Throughout the college football season, we can glean many valuable leadership behaviour lessons that are so applicable to the work we do at The Frisina Group and The Center for Influential Leadership.
Thinking of behaviour and its critical link to excellence and performance, we have case studies from The Ohio State University and the University of Maryland football programs. When thinking of college football, or any great successful organization, the thought that comes to mind is a playbook.
The great and successful college football coaches do not step out on the field unprepared for their games. In fact they go through weeks and months of studying their opponents. They have graduate assistants pouring over old games, sometimes studying for hour’s single plays or formations. They compile this data into playbooks, which they then present to the skill position coaches, who in turn review game footage with players before games. All the top teams are prepared physically and mentally for the game, and without this level of preparation they wouldn’t win. Without a “winning mentality” you will not be as successful either.
What is the leader’s playbook for your organization? Not just rules and guidelines that every employee gets at onboarding through your HR departments. The reality is you need a standard operating procedures playbook that team members can review on a regular basis. When the stress comes, and when the demands of the work show up, ‘lower brain fear’ response can inhibit high level performance.
The playbook allows you to step back, assess the problem, see the solution and start again. You create your playbook simply by starting to catalog your successes and your failures, doing an analysis, what went right, what went wrong, and what can be improved upon. That way when these problems appear again, which they will, you can refer to your playbook, and chart a path to success.
A playbook helps guide your people to attend to what is really important, inhibit distractors, and create a working memory of success. This behaviour links to the brain’s need for goal achievement and interpersonal relationships.
In sum, you need a systematic, programmatic, and science based approach to performance management. The playbook is essential to creating team unity, cohesion, and clarity to execution. If you have been struggling to get the results you desire from the highly talented and smart people you have hired, work on creating clarity of focus through a playbook and include in your playbook the skill of Positive Presence — a new and deliberate way of thinking and being that makes the connection between emotional energy and the behaviour necessary for success.

If you are a senior leader, you have to ask yourself, how committed am I to real change in my organization and what am I doing to create that change? Senior leaders create strategic vision and objectives for the organization. Leadership development is most effective when the efforts of its leaders are connected to those strategic objectives that indicate the business priorities of the organization.

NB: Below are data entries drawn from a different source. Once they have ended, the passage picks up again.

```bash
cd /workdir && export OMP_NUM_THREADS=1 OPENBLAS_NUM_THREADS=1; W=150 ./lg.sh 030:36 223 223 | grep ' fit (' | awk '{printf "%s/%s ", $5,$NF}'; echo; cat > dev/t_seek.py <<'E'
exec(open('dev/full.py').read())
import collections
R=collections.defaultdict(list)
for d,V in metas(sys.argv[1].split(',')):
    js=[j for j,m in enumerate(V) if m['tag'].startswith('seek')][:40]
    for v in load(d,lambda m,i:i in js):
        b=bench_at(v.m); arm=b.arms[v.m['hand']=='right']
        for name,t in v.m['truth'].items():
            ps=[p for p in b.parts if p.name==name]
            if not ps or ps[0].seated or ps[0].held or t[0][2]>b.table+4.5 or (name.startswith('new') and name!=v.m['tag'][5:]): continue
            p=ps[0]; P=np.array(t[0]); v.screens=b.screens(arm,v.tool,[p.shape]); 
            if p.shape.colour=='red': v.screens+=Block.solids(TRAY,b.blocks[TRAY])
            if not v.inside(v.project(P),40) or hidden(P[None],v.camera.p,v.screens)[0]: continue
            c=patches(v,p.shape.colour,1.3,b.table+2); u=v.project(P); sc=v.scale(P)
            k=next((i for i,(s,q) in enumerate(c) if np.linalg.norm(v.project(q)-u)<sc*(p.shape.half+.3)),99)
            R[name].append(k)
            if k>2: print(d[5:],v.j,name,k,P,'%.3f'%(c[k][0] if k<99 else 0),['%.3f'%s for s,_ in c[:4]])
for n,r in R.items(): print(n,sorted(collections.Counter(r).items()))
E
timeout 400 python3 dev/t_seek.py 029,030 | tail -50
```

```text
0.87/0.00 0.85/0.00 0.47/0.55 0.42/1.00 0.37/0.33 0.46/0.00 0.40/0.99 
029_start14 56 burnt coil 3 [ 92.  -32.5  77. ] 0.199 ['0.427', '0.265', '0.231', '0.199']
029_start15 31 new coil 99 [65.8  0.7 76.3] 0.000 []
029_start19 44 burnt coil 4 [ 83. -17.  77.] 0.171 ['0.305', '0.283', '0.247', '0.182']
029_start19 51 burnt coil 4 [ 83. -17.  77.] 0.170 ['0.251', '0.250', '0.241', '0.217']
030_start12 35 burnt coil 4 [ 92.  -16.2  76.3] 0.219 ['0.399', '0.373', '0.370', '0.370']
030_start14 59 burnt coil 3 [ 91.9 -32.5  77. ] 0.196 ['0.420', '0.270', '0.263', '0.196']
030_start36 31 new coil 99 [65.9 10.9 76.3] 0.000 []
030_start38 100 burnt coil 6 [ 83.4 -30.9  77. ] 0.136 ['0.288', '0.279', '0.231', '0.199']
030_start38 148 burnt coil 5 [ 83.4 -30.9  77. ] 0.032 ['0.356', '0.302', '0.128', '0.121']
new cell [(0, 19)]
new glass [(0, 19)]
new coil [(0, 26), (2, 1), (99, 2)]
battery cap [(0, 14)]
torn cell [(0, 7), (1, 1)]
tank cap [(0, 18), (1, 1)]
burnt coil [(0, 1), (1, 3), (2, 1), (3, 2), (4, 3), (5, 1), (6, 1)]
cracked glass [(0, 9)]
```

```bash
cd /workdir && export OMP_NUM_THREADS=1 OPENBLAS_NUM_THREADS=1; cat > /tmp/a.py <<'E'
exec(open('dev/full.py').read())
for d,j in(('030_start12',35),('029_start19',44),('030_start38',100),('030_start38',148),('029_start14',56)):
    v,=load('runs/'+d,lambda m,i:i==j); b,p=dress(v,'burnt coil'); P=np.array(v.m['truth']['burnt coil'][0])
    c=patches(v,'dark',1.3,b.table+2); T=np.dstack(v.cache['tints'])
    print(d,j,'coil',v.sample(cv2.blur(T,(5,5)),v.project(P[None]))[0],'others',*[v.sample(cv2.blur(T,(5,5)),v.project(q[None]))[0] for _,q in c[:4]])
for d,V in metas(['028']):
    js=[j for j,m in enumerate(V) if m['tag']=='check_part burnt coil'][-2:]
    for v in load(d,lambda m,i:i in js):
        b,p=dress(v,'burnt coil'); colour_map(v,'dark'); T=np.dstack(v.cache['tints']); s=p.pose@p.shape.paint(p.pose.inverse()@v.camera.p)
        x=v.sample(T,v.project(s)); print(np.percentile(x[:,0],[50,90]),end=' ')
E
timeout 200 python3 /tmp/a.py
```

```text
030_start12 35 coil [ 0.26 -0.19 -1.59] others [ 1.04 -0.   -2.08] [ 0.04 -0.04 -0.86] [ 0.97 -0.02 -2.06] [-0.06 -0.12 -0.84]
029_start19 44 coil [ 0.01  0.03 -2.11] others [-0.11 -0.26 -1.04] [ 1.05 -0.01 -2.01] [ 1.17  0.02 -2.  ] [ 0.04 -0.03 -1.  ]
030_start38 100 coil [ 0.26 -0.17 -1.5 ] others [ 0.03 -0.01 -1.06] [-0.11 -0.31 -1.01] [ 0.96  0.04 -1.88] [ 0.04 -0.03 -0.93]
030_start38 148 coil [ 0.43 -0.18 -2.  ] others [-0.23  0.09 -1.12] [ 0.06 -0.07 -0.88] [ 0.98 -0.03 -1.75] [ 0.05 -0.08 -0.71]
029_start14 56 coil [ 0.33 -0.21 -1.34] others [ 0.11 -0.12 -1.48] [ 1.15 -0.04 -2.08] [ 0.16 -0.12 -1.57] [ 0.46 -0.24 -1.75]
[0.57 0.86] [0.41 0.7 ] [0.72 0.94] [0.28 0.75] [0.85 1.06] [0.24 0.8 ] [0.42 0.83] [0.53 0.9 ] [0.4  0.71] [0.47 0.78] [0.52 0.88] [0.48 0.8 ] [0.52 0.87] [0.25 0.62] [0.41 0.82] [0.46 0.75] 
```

Go online, stroll through a bookstore, attend another training workshop or seminar and you will see that the topic of leadership is everywhere. We talk about it in political terms, business, sports, and tax-exempt organizations. People are captivated and confused at the same time by the concept of leadership and the essential elements that produce a high performance leader.
One of the key characteristics of influential leaders is their ability to stimulate volition in themselves and among their followers. They do this by creating a sense of urgency, living a life with purpose, and pursuing excellence. When you choose to take this step in your leadership behaviour, you will see profound impact on your resulting outcomes, goals, and objectives.
Influential leaders almost always are highly dissatisfied with ‘status quo’. They are unwilling to allow preventable pain and suffering to continue needlessly. They are unwilling to waste precious resources and to settle for second-rate productivity and financial performance. Volition enables dissatisfied leaders to make a choice to bring back emotional meaning and purpose to their work.
What makes people, who possess knowledge about what they need to do to actually improve their performance, alter and change their behaviour? The answer is volition- a purposeful, intentional choice.
Relationships, by their nature, require constant and consistent tending. The quality of care you put into these relationships translates into either a negative or a positive experience. That is, the other person perceives every one of your interpersonal exchanges and interactions as good or bad, supportive or unsupportive, trusting or untrusting, positive or negative, safe or unsafe, and so on. If you behave poorly during an interpersonal exchange with an employee, that experience is considered negative and the other person’s brain registers that encounter in experiential emotional memory (EEM); conversely, if you conduct yourself well, that experience is counted as a positive EEM.
The greatest of all leaders understand that methods, tools, technologies, protocols, and systems do not achieve results. People do. Therefore, it is people not processes, with whom organizational leaders must form a long-lasting, positive, emotional connection. This connection is actually a physical connection in people’s brains and is what ultimately determines the success or failure of the leader specifically and the organization as a whole.
People do not quit their jobs. They quit their leader – the boss. Ineffective leaders breed ineffective followers, and performance and productivity suffer as a result. With a positive, emotional connection with your people you send a clear message that you are interested and invested in what your people experience on a daily basis. People in general do not follow just anyone, nor do they follow out of the goodness of their heart. They need good reasons—a motivation – to follow.
In today’s professional world, people are craving effective leadership. What maybe misattributed as generational gaps is that everywhere, middle level managers and their team members are overburdened and uninspired by individuals holding titled positions of leadership providing neither effective leadership nor effective management. The issue is not change resistance. Peter Senge said it well, “People do not resist change. They resist being changed.” Knowledge based workers desire true leadership that capitalizes on collaboration, communication and connection to accomplish their work related goals and objectives.